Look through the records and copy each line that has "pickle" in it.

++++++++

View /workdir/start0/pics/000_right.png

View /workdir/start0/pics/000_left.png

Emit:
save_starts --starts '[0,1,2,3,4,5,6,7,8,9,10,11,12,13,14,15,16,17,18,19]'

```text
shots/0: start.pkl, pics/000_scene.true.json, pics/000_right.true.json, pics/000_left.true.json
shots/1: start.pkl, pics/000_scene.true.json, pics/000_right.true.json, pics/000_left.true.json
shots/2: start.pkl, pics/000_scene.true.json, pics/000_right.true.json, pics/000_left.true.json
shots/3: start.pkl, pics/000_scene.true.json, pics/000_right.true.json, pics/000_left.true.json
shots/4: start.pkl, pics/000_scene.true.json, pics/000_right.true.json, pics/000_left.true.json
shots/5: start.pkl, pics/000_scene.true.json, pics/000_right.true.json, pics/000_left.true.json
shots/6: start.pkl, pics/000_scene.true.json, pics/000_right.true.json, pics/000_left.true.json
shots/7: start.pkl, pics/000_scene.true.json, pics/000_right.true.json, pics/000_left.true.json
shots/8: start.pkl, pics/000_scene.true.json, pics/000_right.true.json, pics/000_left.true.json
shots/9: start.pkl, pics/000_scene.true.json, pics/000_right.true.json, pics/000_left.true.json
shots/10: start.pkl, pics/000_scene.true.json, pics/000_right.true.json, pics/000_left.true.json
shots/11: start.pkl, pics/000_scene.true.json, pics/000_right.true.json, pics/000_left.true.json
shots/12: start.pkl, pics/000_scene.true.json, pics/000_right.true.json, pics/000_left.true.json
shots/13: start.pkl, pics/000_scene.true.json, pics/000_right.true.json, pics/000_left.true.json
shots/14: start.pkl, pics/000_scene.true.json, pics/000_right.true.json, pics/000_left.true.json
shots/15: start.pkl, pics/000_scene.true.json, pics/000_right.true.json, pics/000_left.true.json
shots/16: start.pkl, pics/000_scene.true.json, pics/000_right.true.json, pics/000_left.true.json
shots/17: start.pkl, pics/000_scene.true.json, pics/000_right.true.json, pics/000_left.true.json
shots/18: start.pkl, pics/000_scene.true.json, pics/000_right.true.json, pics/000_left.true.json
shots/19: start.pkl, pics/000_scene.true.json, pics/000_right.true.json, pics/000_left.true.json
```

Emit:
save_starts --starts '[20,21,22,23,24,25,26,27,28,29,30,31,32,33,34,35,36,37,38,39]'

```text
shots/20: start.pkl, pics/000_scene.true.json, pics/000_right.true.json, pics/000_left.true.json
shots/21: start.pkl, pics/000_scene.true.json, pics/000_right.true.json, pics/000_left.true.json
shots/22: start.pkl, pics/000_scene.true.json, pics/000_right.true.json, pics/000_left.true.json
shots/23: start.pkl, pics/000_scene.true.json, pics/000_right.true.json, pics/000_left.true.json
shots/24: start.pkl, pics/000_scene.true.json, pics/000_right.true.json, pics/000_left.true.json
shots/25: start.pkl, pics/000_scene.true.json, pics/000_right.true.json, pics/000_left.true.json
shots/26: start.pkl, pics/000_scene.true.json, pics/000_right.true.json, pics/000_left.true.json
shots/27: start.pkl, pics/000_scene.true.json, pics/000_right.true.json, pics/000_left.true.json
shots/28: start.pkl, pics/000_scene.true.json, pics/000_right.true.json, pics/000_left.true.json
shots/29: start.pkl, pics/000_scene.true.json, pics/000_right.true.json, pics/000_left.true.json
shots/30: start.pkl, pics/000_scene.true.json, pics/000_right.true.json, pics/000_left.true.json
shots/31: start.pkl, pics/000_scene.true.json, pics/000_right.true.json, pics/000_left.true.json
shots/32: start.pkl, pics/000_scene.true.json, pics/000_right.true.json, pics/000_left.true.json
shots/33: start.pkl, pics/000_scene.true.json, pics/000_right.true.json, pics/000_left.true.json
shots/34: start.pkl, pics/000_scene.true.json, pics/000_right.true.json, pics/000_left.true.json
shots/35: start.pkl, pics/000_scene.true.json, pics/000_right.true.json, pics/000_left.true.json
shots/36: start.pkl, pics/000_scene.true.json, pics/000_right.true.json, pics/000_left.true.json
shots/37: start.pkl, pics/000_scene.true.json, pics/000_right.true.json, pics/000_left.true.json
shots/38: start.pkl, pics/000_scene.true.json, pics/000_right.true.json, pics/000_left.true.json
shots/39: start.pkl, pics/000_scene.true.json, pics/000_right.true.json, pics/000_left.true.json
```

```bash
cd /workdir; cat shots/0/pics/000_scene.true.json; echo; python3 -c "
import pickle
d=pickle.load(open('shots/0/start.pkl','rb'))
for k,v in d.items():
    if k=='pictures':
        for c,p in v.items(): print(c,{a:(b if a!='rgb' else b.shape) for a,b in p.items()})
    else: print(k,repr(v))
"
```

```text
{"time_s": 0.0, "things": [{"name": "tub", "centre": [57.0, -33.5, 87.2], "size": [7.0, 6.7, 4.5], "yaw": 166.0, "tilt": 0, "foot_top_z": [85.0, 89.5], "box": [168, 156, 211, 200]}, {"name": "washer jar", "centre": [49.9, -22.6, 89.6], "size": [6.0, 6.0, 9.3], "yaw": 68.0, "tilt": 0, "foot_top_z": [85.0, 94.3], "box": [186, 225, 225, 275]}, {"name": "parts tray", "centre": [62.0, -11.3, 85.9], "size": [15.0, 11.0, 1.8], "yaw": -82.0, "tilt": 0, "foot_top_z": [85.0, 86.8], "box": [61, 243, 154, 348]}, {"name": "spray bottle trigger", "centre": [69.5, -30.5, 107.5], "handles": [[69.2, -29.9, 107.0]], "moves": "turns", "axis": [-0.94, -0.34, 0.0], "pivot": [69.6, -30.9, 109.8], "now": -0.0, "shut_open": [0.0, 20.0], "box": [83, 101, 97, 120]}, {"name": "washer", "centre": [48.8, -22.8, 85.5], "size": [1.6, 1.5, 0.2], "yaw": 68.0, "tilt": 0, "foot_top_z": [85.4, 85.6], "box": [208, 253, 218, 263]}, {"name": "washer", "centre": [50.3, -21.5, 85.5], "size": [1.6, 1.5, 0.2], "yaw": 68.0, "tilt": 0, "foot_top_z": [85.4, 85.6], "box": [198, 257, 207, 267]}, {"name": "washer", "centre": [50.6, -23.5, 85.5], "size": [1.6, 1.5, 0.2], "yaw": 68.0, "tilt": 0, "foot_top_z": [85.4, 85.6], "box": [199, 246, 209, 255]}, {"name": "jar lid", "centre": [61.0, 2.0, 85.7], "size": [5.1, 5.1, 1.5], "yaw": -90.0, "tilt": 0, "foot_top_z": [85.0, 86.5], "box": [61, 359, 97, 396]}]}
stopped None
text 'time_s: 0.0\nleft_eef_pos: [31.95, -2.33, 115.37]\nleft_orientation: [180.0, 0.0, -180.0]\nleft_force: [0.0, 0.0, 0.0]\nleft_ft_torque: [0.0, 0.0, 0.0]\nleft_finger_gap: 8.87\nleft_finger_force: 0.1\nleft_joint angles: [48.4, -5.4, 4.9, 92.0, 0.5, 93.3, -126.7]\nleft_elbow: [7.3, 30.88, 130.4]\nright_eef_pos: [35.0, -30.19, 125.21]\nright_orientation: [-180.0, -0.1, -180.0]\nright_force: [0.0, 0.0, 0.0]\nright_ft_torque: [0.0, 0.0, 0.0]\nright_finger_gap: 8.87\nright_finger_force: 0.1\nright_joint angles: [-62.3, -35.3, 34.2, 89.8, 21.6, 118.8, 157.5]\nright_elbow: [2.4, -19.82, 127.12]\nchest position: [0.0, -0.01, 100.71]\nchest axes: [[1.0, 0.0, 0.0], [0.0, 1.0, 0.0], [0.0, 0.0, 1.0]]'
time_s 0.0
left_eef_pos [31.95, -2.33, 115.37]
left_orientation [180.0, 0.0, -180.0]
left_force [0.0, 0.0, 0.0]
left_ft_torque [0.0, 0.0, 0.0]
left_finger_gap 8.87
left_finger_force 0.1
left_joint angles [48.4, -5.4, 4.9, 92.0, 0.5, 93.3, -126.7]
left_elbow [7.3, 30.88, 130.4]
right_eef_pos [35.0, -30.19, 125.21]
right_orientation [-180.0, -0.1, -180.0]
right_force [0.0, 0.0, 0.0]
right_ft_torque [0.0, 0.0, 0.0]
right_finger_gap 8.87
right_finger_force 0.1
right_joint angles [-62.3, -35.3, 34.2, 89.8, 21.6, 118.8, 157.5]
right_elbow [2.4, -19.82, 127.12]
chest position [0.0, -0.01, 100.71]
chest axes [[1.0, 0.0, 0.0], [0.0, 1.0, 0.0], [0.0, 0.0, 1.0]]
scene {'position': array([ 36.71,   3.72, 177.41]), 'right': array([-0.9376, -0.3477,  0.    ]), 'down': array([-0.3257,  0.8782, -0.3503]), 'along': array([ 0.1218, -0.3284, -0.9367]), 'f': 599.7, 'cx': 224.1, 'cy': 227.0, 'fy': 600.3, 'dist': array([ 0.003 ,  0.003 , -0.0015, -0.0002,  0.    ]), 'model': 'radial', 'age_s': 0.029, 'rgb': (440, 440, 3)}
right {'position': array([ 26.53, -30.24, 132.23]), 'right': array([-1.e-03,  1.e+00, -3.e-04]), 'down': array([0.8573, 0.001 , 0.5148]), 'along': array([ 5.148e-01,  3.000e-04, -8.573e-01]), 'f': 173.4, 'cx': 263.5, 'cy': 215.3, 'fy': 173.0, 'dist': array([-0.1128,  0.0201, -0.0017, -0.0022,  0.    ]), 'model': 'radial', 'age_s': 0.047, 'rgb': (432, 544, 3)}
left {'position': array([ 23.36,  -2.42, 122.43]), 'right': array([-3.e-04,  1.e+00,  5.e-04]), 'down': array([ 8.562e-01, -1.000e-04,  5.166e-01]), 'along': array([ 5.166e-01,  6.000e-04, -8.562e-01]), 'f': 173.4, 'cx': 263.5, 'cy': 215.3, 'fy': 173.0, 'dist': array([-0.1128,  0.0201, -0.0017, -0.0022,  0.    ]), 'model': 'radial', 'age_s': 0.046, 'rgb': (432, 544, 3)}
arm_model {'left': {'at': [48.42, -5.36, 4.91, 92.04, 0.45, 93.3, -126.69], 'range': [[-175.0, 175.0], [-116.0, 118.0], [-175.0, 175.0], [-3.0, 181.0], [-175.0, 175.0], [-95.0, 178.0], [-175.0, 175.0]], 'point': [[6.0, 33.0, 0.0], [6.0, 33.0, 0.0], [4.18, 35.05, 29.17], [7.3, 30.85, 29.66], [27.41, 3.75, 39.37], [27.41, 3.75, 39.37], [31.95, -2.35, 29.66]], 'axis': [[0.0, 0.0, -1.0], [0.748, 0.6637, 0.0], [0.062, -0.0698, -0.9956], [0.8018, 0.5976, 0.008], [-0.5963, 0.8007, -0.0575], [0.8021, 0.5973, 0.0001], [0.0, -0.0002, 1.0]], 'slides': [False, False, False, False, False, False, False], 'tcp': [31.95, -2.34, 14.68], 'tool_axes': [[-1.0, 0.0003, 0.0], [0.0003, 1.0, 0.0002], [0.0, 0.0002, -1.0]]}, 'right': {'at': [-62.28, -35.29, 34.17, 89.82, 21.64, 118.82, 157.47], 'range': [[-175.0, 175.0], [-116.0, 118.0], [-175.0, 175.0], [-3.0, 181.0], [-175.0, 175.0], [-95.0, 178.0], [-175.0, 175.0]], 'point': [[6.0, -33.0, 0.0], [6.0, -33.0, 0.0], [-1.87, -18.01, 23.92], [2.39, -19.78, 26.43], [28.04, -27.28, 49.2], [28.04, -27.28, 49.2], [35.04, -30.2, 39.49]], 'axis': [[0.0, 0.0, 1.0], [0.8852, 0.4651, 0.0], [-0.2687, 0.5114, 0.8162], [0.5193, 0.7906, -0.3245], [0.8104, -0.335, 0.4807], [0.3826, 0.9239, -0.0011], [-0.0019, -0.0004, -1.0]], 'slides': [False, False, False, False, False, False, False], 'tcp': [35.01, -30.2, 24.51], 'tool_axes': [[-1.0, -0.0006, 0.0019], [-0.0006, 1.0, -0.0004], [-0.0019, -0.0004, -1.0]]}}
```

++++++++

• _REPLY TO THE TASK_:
import pickle
d=pickle.load(open('shots/0/start.pkl','rb'))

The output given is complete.